Un profesor de Ciencias bastante atípico, Ryan Grace, especialista en biología molecular, se despierta en una nave espacial, a años luz de la Tierra, sin recordar cómo se ha convertido en astronauta. A medida que recupera la memoria averigua su misión: descubrir qué misteriosa sustancia está provocando que el sol se esté apagando, lo que puede conllevar la desaparición de la humanidad. Grace recurrirá a sus conocimientos científicos, y a su creatividad, para buscar la solución, pero, afortunadamente, encontrará un inteligente aliado de otro planeta.

Lo más novedoso de Proyecto Salvación es que la mayoría de las películas de ciencia ficción poseen un argumento apocalíptico y serio mientras que este film es divertido y esperanzador, y eso que por el arranque de la historia no lo parece.

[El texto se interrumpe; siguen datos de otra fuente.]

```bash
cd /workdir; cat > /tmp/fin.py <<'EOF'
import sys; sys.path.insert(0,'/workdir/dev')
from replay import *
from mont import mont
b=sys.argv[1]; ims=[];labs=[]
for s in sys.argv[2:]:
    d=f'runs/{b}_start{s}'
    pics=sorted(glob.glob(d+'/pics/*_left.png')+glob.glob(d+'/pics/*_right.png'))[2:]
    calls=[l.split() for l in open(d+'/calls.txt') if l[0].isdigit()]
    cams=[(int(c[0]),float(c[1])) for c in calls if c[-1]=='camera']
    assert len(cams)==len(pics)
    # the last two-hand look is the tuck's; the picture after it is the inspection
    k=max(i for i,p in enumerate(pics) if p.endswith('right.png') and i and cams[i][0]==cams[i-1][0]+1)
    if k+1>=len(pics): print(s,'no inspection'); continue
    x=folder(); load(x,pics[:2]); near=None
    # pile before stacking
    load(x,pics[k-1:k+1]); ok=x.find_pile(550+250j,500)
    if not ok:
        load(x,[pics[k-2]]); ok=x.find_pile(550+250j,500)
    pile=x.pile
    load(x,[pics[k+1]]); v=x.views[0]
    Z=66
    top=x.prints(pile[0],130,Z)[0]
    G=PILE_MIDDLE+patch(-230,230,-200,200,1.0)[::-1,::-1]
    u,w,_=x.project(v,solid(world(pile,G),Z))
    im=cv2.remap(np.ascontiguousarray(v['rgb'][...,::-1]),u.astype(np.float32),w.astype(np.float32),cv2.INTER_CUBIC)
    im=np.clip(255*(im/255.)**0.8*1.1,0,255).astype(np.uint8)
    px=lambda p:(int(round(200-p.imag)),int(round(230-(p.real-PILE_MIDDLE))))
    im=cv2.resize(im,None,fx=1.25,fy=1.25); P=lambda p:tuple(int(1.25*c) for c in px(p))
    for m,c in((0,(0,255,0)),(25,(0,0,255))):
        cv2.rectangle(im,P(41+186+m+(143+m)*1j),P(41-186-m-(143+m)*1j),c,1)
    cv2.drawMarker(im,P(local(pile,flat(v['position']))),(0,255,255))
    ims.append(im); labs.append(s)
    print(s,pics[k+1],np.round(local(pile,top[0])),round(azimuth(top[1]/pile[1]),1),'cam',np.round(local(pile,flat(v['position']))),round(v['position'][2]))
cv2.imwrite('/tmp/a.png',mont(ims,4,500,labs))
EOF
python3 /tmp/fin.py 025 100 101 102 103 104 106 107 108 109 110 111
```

A Steven Spielberg, siempre interesado en el tema alienígena y que estrenará en junio su film El dia de la revelación, le han salido unos competidores de campañillas en este género. Porque los directores de Proyecto Salvación, Phil Lord y Christopher Miller , han realizado una excelente aventura espacial  que se sustenta en una idea motor  que sugiere que la supervivencia no es un acto en solitario sino que depende de la colaboración, más aún, que, incluso en la inmensidad del espacio, la conexión sigue siendo nuestro mayor valor. Por ello este film no es de catástrofes sino un relato donde prima el ingenio y la empatía hacia el otro.

Proyecto Salvación está repleto de profesionales a tener en cuenta, el escritor del relato es Andy Weir (autor de The Martian), los directores son Phil Lord y Christopher Miller (guionistas de la oscarizada Spider-Man: Un nuevo universo) y en la producción se  ha implicado también el protagonista del film, el famoso  actor Ryan Gosling. Este realiza una actuación memorable encarnando a un héroe por accidente. Como ocurre en  la magnífica La llegada, de Denis Villeneuve,  aunque el extraterrestre de turno no sea precisamente un producto visualmente demasiado atrayente ni conseguido, la calidad del relato hace que eso pase a un segundo plano. En esta ocasión para reírnos de la inquebrantable y graciosa amistad que surge entre Grace y el extraterrestre Rocky.

Sin duda uno de los retos a los que se enfrentó el guonista David Godard fue cómo transcribir lo que ocurre en la mente de Grace, los recuerdos de su pasado que regresan a su memoria tras el coma inducido, y esto lo resuelve con unos certeros y bien encajados flash back sobre cómo Grace era un hombre corriente en la Tierra.

Con una puesta en escena adecuada, que recrea perfectamente las naves espaciales (en el exterior y en el interior), y unos efectos especiales certeros el film es un canto a la esperanza  que cuenta con una banda sonora original donde se integran temas que expresan tanto la soledad del astronauta en la nave Hail Mary como otros más alegres cuando surge la inesperada amistad.

Una historia que funciona de principio a fin.

Para: los que quieran ver una Buena película de aventuras espaciales y de amistad.